In a vacuum, the latest numbers on the job market are pretty solid, even good.
Most important, while the overall unemployment rate was unchanged at 3.7 percent for August, there was real improvement in the details underneath that number: A whopping 571,000 more Americans were part of the labor force, and the share of adults who were working rose 0.2 percent.
The Labor Department’s report on Friday showed there was an even stronger rise in the share of prime working-age adults who were working, to 80 percent — up from 79.5 percent in July and the highest level in more than 12 years.
And worker pay rose a strong 0.4 percent, suggesting that employers are having to pay up to attract those workers. Over the last year, average hourly earnings were up 3.2 percent, which is something of a sweet spot: Pay is rising faster than consumer prices are, meaning American workers’ incomes are rising, yet not so fast as to raise alarm bells about inflation at the Federal Reserve.

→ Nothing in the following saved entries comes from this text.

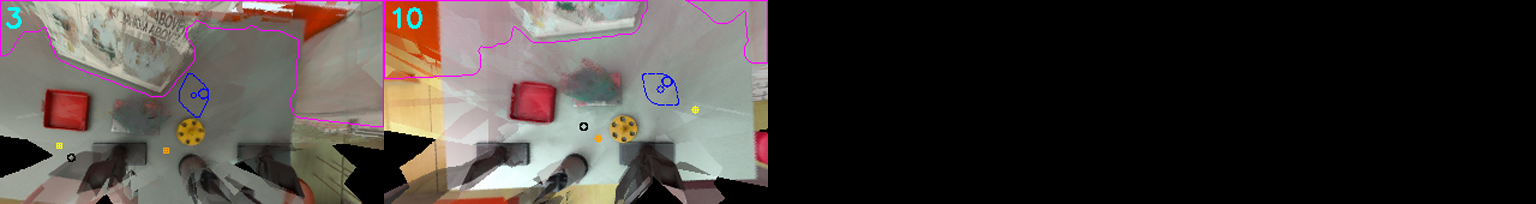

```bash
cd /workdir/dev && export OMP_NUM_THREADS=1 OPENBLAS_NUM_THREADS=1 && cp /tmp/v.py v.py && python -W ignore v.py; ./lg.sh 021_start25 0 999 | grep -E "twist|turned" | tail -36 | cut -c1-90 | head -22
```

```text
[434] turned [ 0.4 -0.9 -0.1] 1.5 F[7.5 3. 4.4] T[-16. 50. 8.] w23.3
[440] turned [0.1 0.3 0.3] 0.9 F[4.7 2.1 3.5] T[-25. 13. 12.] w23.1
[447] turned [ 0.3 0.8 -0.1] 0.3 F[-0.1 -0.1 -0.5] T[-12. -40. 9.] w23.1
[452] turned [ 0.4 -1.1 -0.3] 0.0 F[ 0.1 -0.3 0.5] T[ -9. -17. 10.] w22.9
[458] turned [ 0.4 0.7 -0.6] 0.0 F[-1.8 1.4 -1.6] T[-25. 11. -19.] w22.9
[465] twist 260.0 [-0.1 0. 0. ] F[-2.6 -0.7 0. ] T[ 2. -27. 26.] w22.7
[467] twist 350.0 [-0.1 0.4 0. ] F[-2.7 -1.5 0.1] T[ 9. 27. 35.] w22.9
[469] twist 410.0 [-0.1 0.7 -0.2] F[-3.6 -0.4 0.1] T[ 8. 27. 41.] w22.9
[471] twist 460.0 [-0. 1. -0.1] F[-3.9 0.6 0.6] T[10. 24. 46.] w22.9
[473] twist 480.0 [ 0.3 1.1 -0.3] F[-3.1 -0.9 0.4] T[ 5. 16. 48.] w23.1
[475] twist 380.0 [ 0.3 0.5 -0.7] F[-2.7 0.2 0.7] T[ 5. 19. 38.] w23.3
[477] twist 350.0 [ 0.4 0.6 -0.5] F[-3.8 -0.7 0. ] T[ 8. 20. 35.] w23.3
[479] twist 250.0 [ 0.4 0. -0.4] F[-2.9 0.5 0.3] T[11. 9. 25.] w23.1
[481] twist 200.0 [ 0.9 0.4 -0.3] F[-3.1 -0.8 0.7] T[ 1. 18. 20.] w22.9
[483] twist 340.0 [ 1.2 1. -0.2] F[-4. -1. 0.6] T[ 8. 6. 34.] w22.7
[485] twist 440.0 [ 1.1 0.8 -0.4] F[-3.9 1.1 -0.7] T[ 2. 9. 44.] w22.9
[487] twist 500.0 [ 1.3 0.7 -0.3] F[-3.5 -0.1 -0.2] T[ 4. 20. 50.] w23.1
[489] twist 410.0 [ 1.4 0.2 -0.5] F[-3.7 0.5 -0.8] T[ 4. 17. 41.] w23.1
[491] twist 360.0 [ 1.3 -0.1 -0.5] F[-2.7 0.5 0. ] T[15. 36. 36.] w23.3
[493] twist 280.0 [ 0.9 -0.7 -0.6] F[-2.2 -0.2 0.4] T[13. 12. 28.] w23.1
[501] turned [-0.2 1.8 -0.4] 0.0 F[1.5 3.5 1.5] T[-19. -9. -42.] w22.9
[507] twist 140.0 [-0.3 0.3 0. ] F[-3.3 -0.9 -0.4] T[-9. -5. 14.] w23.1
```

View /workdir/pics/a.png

And while the rate of job creation slowed — employers added only 130,000 jobs (25,000 of those being temporary census hiring), and earlier months were revised downward — those numbers are more consistent with a slowing pace of growth than an imminent recession.
But we are not living in a vacuum. We’re living in a moment when some financial market signals are sending recession warnings and when everyone is on edge, wondering what kind of economic backdrop President Trump will face as he seeks re-election next year.
So against that backdrop, what are the new numbers telling us?
First, the deceleration in the economy is real.
Employers have added an average of 158,000 jobs a month in the last six months, down from 223,000 over the entirety of 2018. On some level this was foreseeable. When the unemployment rate is as low as it is, there simply aren’t as many potential workers out there to fill jobs as there once were. But while the numbers don’t suggest a recession is underway, they also aren’t consistent with rip-roaring growth.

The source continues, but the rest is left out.